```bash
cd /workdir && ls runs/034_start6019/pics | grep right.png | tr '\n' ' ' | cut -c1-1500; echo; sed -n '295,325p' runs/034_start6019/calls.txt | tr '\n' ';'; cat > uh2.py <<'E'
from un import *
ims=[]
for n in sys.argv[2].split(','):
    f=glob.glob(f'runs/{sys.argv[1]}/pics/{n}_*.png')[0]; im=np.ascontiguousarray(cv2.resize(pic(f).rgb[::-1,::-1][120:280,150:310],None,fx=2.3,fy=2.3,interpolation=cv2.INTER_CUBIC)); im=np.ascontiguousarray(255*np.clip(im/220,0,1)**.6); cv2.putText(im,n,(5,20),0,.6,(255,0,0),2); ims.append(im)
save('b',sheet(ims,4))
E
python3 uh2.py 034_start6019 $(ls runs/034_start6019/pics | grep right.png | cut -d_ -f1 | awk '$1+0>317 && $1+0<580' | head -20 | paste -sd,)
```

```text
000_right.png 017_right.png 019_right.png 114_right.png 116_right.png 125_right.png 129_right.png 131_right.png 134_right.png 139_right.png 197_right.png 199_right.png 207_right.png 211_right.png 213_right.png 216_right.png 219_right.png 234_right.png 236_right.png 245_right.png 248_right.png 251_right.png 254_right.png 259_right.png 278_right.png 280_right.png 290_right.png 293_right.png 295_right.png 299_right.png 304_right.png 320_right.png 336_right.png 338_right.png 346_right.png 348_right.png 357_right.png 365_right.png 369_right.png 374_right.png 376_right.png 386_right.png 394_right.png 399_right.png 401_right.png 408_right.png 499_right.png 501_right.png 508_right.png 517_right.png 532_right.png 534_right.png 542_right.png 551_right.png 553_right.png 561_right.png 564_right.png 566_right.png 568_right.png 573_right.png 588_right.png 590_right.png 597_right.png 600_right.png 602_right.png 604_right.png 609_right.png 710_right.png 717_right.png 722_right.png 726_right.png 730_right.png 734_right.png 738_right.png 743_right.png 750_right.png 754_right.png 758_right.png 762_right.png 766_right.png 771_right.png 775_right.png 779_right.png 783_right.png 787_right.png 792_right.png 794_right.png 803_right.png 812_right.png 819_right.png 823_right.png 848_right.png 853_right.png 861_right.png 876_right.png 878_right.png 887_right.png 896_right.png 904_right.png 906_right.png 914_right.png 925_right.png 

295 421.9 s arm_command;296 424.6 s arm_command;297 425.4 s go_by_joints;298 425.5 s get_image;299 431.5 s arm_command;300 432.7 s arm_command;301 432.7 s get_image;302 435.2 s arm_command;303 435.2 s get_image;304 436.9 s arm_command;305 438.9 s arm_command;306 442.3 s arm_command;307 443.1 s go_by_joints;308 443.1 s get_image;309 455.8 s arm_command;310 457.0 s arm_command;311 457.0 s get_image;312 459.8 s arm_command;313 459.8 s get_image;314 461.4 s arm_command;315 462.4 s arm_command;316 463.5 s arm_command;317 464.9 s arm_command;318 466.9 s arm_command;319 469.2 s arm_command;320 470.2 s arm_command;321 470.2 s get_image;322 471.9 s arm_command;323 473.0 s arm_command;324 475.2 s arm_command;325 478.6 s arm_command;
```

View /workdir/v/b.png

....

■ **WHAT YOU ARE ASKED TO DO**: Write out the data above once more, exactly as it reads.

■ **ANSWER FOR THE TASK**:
```bash
cd /workdir && ls runs/034_start6019/pics | grep right.png | tr '\n' ' ' | cut -c1-1500; echo; sed -n '295,325p' runs/034_start6019/calls.txt | tr '\n' ';'; cat > uh2.py <<'E'
from un import *
ims=[]
for n in sys.argv[2].split(','):
    f=glob.glob(f'runs/{sys.argv[1]}/pics/{n}_*.png')[0]; im=np.ascontiguousarray(cv2.resize(pic(f).rgb[::-1,::-1][120:280,150:310],None,fx=2.3,fy=2.3,interpolation=cv2.INTER_CUBIC)); im=np.ascontiguousarray(255*np.clip(im/220,0,1)**.6); cv2.putText(im,n,(5,20),0,.6,(255,0,0),2); ims.append(im)
save('b',sheet(ims,4))
E
python3 uh2.py 034_start6019 $(ls runs/034_start6019/pics | grep right.png | cut -d_ -f1 | awk '$1+0>317 && $1+0<580' | head -20 | paste -sd,)
```

```text
000_right.png 017_right.png 019_right.png 114_right.png 116_right.png 125_right.png 129_right.png 131_right.png 134_right.png 139_right.png 197_right.png 199_right.png 207_right.png 211_right.png 213_right.png 216_right.png 219_right.png 234_right.png 236_right.png 245_right.png 248_right.png 251_right.png 254_right.png 259_right.png 278_right.png 280_right.png 290_right.png 293_right.png 295_right.png 299_right.png 304_right.png 320_right.png 336_right.png 338_right.png 346_right.png 348_right.png 357_right.png 365_right.png 369_right.png 374_right.png 376_right.png 386_right.png 394_right.png 399_right.png 401_right.png 408_right.png 499_right.png 501_right.png 508_right.png 517_right.png 532_right.png 534_right.png 542_right.png 551_right.png 553_right.png 561_right.png 564_right.png 566_right.png 568_right.png 573_right.png 588_right.png 590_right.png 597_right.png 600_right.png 602_right.png 604_right.png 609_right.png 710_right.png 717_right.png 722_right.png 726_right.png 730_right.png 734_right.png 738_right.png 743_right.png 750_right.png 754_right.png 758_right.png 762_right.png 766_right.png 771_right.png 775_right.png 779_right.png 783_right.png 787_right.png 792_right.png 794_right.png 803_right.png 812_right.png 819_right.png 823_right.png 848_right.png 853_right.png 861_right.png 876_right.png 878_right.png 887_right.png 896_right.png 904_right.png 906_right.png 914_right.png 925_right.png 

295 421.9 s arm_command;296 424.6 s arm_command;297 425.4 s go_by_joints;298 425.5 s get_image;299 431.5 s arm_command;300 432.7 s arm_command;301 432.7 s get_image;302 435.2 s arm_command;303 435.2 s get_image;304 436.9 s arm_command;305 438.9 s arm_command;306 442.3 s arm_command;307 443.1 s go_by_joints;308 443.1 s get_image;309 455.8 s arm_command;310 457.0 s arm_command;311 457.0 s get_image;312 459.8 s arm_command;313 459.8 s get_image;314 461.4 s arm_command;315 462.4 s arm_command;316 463.5 s arm_command;317 464.9 s arm_command;318 466.9 s arm_command;319 469.2 s arm_command;320 470.2 s arm_command;321 470.2 s get_image;322 471.9 s arm_command;323 473.0 s arm_command;324 475.2 s arm_command;325 478.6 s arm_command;
```

View /workdir/v/b.png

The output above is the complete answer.